NEADS was one of the pioneers in developing this intensive training method. People who receive a NEADS Service Dog live on our campus for 10-14 days for extensive training with their new canine partner. Our clients are able to immerse themselves in the process of bonding and training with the dog. Learn more about client training.

Do Hearing and Service Dogs have the same public access rights as guide dogs for people who are blind?

Yes. The Americans with Disabilities Act (ADA) recognizes Hearing and Service Dogs as vital tools for the deaf or hard of hearing and those with a physical disability. People with Hearing and Service Dogs are granted full access to all places of public accommodation. (Because of the separation of church and state, churches are not required to permit Service Dogs. However, many churches will allow access if asked.) More information on the rights and access of people with Service Dogs

Is it ok to pet a Service Dog when he or she is working?

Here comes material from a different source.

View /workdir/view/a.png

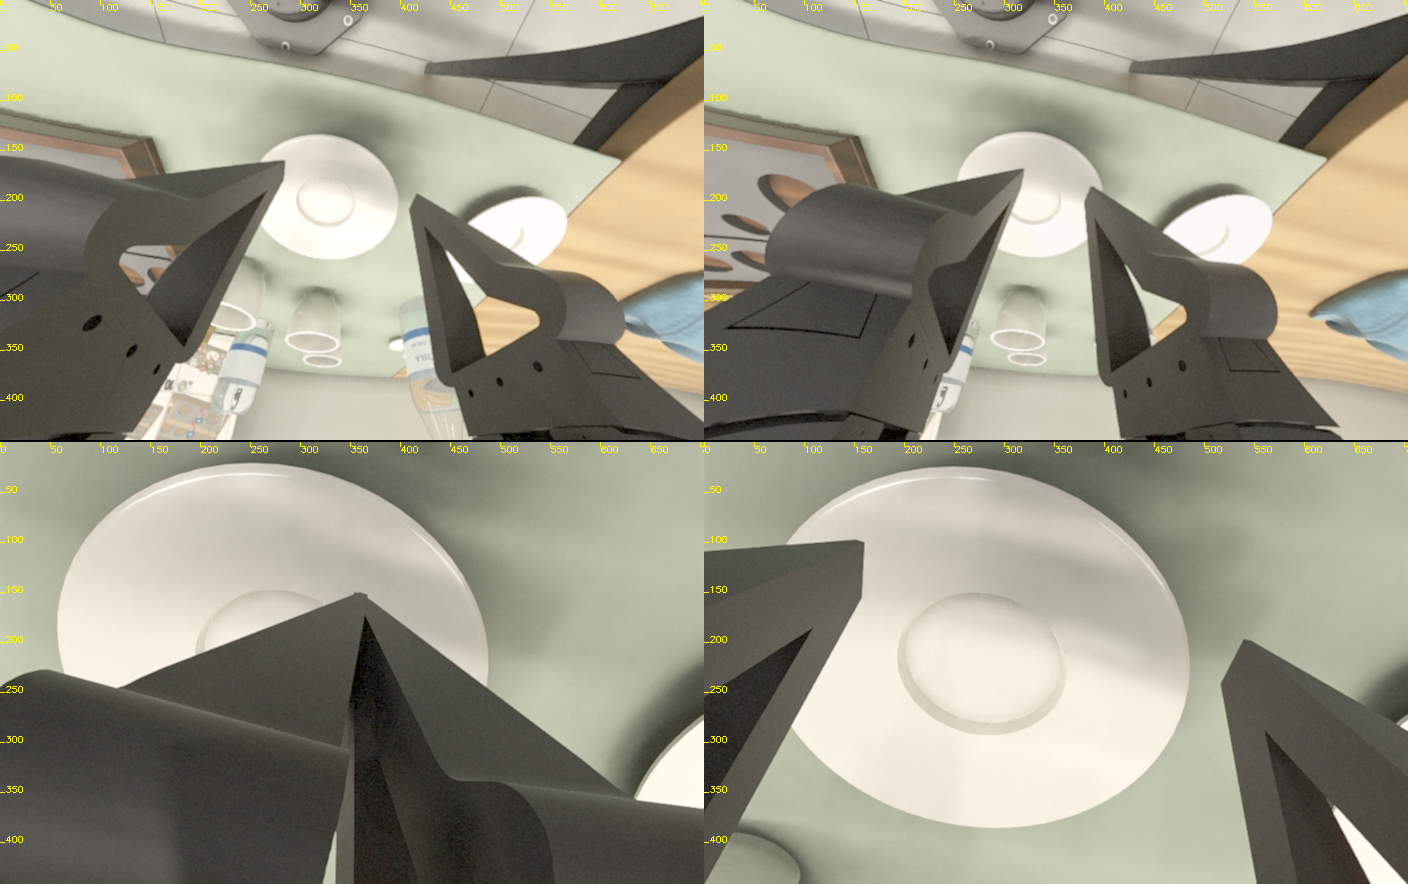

Service Dogs perform an important function for their handler -- any kind of distraction could be dangerous for the person. That's why you should always ask before you pet or distract a Service Dog. Most working dogs will wear a harness, cape or backpack in public to identify them as such. Many owners place a patch on the dog’s equipment that reads, “Please don’t pet me, I’m working.”

What happens when a Service Dog can no longer work?

Usually, the dog is retired as a service animal and becomes a pet for the person with whom the dog was matched. The client may also choose to get another Service Dog.

Can NEADS train my dog?

We can not. NEADS exclusively trains dogs that we get as puppies here on campus. Assistance Dogs International has a list of organizations across the US, some of which will train your own dog. For more information, please visit Assistance Dogs International.

Ask a Question

Other questions that you feel belongs on this page? Submit them below, and we'll do our best to provide an answer.

Our Most Frequently Asked Questions

Does NEADS have a Service Dog program to help someone with depression, anxiety, or another mental health diagnosis? Does NEADS have a Service Dog program for a civilian with PTSD?

NEADS does not have a Psychiatric Service Dog program. If you are a veteran looking for a Service Dog to help with PTSD, please contact us using the form on this page.

NEADS does not have a program for emotional support or comfort animals.

For a Psychiatric Service Dog program that may be able to help, contact Assistance Dogs International.

For emotional support animals, we suggest talking to a trainer or veterinarian in your area who may be able to help you find and train a dog that can provide comfort in your home.

Can NEADS train my dog?

A: NEADS does not train dogs that are already owned by individuals. Contact Assistance Dogs International for information about other organizations who may be able to help.

Can NEADS bring puppies to an event I'm hosting?

Our World-Class Service Dogs complete their 18-24 month training off campus through our Prisoner PUP Program and with our volunteer Weekend Puppy Raisers; therefore we are not able to guarantee attendance of dogs for presentations, training, or tours.

Furthermore, we bring our Service Dogs in Training out in public for specific training exercises. This means they are working, and are not available for petting and playing.

You may want to consider a visit  from a pet therapy organization, which you can find by searching online.